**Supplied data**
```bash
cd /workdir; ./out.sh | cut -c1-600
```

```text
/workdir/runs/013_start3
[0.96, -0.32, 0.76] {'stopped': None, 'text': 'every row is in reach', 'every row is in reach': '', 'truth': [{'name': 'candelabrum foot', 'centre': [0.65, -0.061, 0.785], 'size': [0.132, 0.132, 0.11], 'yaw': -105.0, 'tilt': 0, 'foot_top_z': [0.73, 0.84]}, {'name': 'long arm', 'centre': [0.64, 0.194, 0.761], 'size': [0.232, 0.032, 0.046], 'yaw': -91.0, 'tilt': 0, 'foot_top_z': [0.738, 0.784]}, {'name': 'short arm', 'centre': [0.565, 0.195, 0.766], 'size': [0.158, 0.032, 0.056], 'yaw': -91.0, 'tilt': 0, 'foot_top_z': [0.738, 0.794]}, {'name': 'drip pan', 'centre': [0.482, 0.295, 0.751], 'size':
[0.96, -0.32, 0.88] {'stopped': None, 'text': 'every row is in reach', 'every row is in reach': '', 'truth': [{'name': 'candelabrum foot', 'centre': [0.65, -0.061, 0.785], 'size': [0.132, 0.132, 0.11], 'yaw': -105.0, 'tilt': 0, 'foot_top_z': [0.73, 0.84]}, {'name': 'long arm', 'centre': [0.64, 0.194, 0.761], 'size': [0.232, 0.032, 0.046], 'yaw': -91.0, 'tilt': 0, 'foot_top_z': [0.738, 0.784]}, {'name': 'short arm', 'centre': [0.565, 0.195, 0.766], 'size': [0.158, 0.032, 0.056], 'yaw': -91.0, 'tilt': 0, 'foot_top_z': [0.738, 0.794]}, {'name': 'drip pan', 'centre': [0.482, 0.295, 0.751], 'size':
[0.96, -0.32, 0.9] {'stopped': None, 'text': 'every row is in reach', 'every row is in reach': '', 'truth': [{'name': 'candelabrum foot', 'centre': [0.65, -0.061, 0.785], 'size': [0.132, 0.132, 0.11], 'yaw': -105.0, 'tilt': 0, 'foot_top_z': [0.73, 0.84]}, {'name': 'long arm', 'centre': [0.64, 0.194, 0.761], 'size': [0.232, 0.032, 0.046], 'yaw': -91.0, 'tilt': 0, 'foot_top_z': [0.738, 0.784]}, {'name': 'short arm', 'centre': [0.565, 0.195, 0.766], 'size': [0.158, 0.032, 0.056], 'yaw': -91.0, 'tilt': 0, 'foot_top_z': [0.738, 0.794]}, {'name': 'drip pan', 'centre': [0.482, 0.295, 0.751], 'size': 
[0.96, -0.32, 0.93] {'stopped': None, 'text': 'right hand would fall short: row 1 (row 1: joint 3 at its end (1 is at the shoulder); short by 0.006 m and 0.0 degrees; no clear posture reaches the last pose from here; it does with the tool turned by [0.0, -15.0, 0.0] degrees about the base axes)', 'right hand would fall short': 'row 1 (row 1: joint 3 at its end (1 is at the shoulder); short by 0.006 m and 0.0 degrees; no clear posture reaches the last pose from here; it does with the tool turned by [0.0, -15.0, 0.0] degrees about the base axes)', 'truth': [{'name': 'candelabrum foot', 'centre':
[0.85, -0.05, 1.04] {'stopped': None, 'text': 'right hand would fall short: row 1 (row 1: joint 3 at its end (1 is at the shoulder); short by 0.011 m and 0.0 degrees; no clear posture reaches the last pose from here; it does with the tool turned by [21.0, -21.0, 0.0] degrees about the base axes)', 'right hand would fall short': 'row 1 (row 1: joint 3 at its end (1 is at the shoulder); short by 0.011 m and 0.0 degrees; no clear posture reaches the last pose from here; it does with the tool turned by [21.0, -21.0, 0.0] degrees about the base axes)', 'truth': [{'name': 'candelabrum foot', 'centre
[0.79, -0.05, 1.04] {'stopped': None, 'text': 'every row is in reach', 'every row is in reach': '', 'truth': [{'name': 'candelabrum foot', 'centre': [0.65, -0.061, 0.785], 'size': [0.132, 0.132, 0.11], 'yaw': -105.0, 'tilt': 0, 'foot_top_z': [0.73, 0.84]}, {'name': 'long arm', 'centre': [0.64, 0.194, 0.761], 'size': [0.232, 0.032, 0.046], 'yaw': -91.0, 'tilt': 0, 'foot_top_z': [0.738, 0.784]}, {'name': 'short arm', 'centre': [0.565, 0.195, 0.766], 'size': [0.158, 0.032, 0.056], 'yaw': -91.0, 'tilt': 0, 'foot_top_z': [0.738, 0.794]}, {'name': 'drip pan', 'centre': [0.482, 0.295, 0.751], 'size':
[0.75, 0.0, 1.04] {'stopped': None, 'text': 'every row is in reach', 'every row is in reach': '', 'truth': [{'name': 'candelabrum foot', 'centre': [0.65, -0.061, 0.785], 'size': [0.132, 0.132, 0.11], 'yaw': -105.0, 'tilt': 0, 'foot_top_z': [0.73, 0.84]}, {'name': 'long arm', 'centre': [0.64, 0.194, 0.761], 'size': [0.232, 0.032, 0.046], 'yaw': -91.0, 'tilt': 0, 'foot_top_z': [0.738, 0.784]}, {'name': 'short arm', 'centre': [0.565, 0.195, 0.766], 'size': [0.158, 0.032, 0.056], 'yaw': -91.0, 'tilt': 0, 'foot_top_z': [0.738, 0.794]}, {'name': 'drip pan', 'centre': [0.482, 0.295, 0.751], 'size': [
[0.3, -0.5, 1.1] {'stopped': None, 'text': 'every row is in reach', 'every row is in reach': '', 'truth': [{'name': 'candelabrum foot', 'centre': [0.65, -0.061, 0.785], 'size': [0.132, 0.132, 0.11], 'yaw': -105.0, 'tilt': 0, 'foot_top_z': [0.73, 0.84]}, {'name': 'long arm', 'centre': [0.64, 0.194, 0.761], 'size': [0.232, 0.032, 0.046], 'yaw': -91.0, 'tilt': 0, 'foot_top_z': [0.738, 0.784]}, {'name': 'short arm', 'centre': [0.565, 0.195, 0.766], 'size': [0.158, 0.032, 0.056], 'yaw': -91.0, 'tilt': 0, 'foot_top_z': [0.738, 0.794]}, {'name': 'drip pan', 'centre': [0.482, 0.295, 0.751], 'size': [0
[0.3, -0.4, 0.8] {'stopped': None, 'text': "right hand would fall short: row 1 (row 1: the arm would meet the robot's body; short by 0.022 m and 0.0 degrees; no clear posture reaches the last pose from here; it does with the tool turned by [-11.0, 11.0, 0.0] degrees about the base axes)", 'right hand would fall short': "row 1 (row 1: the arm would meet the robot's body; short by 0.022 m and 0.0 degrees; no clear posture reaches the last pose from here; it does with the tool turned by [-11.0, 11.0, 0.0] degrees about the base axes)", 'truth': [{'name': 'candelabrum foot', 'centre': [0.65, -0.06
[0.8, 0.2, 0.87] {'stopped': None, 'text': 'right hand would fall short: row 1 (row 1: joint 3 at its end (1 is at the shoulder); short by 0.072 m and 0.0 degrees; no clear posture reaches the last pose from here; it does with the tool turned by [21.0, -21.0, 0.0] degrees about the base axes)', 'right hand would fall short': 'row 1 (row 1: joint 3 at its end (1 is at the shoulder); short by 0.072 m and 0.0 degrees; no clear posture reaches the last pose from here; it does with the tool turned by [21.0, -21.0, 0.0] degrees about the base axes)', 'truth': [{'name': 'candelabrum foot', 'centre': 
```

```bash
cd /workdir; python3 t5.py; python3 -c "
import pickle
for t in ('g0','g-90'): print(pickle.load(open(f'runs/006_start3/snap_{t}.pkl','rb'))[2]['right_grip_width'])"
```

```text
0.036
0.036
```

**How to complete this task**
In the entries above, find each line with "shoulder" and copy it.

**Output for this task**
[0.96, -0.32, 0.93] {'stopped': None, 'text': 'right hand would fall short: row 1 (row 1: joint 3 at its end (1 is at the shoulder); short by 0.006 m and 0.0 degrees; no clear posture reaches the last pose from here; it does with the tool turned by [0.0, -15.0, 0.0] degrees about the base axes)', 'right hand would fall short': 'row 1 (row 1: joint 3 at its end (1 is at the shoulder); short by 0.006 m and 0.0 degrees; no clear posture reaches the last pose from here; it does with the tool turned by [0.0, -15.0, 0.0] degrees about the base axes)', 'truth': [{'name': 'candelabrum foot', 'centre':
[0.85, -0.05, 1.04] {'stopped': None, 'text': 'right hand would fall short: row 1 (row 1: joint 3 at its end (1 is at the shoulder); short by 0.011 m and 0.0 degrees; no clear posture reaches the last pose from here; it does with the tool turned by [21.0, -21.0, 0.0] degrees about the base axes)', 'right hand would fall short': 'row 1 (row 1: joint 3 at its end (1 is at the shoulder); short by 0.011 m and 0.0 degrees; no clear posture reaches the last pose from here; it does with the tool turned by [21.0, -21.0, 0.0] degrees about the base axes)', 'truth': [{'name': 'candelabrum foot', 'centre
[0.8, 0.2, 0.87] {'stopped': None, 'text': 'right hand would fall short: row 1 (row 1: joint 3 at its end (1 is at the shoulder); short by 0.072 m and 0.0 degrees; no clear posture reaches the last pose from here; it does with the tool turned by [21.0, -21.0, 0.0] degrees about the base axes)', 'right hand would fall short': 'row 1 (row 1: joint 3 at its end (1 is at the shoulder); short by 0.072 m and 0.0 degrees; no clear posture reaches the last pose from here; it does with the tool turned by [21.0, -21.0, 0.0] degrees about the base axes)', 'truth': [{'name': 'candelabrum foot', 'centre': 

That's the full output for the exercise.